Numb, I looked at Seigetsu, who straightened, hair and tails whipping around him, to stare at the Dragon’s head. Slowly, his hand rose, palm down and fingers spread, still gazing down at the Kami he had slain. Something flared in the Dragon’s forehead, glimmering like a fallen star. It floated steadily into the air, a tiny pearl, iridescent and beautiful, shining brighter than the moon itself. Seigetsu tilted his palm, and the jewel drifted into it, illuminating the kitsune’s face and the terrible, terrible triumph in his golden eyes.
“At last,” he whispered, his voice actually trembling as his fingers closed around the pearl. Tangling my fingers in the Dragon’s mane, I choked out an apology and pulled, yanking a few long, silky strands free, as Seigetsu’s voice continued overhead.
“One thousand years,” he murmured. “A millennia of planning, scheming, nudging the waters of fate, changing the destiny of countless lives, moving the pieces on the board without a single mistake. The game is finally over. The Fushi no Tama is mine.” He brought his fist to his face, the light from the jewel shining through his fingers. “I will be a god.”
“Seigetsu!” I pulled myself up the Dragon’s mane, using the last of my strength as I crawled onto the Harbinger’s skull. The ninetail lowered his arm and gazed at me as I opened my palms, calling my foxfire to life. One elegant eyebrow rose, and the kitsune smiled.
“What are you doing, daughter?” he asked, shaking his head as if I were an impertinent child. Below us, the Dragon’s body seemed to defy nature as it hovered motionless in the air, as if it were a feather floating on the surface of a pond. Seigetsu’s hair streamed around him as he tucked his hands into his sleeves, and the jewel vanished from sight. “It is over. The game is done, and the winner takes the prize.”

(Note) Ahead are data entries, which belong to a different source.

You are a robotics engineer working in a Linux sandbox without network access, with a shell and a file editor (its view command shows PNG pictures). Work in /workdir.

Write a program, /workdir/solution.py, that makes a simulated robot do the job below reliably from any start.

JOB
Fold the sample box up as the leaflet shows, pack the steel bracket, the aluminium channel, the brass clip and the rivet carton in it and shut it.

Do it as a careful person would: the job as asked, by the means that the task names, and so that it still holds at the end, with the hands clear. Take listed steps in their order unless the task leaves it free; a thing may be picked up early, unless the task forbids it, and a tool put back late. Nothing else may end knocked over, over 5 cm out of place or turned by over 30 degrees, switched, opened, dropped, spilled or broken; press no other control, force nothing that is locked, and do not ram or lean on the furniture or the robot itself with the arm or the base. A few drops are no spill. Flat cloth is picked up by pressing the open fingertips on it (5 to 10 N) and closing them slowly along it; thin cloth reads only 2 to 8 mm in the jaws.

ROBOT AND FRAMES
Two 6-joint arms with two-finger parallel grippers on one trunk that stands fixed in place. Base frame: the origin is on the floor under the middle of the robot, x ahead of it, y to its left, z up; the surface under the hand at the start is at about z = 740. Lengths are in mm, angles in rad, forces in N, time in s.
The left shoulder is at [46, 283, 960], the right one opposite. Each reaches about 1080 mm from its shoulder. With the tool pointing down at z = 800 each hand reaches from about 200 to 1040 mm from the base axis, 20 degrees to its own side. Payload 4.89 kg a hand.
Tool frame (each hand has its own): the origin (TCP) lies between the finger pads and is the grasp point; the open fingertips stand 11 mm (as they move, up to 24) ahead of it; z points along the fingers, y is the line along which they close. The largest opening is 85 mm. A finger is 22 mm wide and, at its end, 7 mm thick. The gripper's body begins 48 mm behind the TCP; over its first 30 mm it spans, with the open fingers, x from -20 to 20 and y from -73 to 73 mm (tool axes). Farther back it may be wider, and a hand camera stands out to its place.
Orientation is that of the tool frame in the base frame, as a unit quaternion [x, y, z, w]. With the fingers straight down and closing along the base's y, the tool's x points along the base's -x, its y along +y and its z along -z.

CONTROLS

“That’s what you were after this whole time?” I panted. “A jewel? Why...?”
The words caught in my throat. A memory came to me then, from a lifetime ago. Sitting in a tiny room with Master Isao, listening to a story of an arrogant mortal and the jewel in the Dragon’s head.
“The Fushi no Tama grants immortality to anyone who possesses it.” Seigetsu’s voice echoed over the wind, and the eyes of the ninetail glowed yellow in the darkness. “The Harbinger’s wishes have brought nothing but ruin to this world. It is time for a new god to rise, one who is unconcerned with the desires of mortal men. I will shape this world anew and purge the greed of humans from the land once and for all. The Dragon is gone. A new Harbinger of Change has come!”
A shudder went through the Dragon. I felt the shiver ripple through the huge body, as whatever force was holding the mighty creature aloft departed. For a heartbeat, the Kami hung in the clouds, and in the second before it started to fall, Tatsumi lunged forward, yanked Kamigoroshi from the Dragon’s head and slashed it at the ninetail.
Seigetsu whirled, moving his head just enough so that the sword missed his face by a hairbreadth. A few strands of silver hair tumbled free and danced away on the wind. Tatsumi, the front of his haori drenched with blood, blinked as Seigetsu smiled.
“Not this time, Hakaimono. Now you face a god.”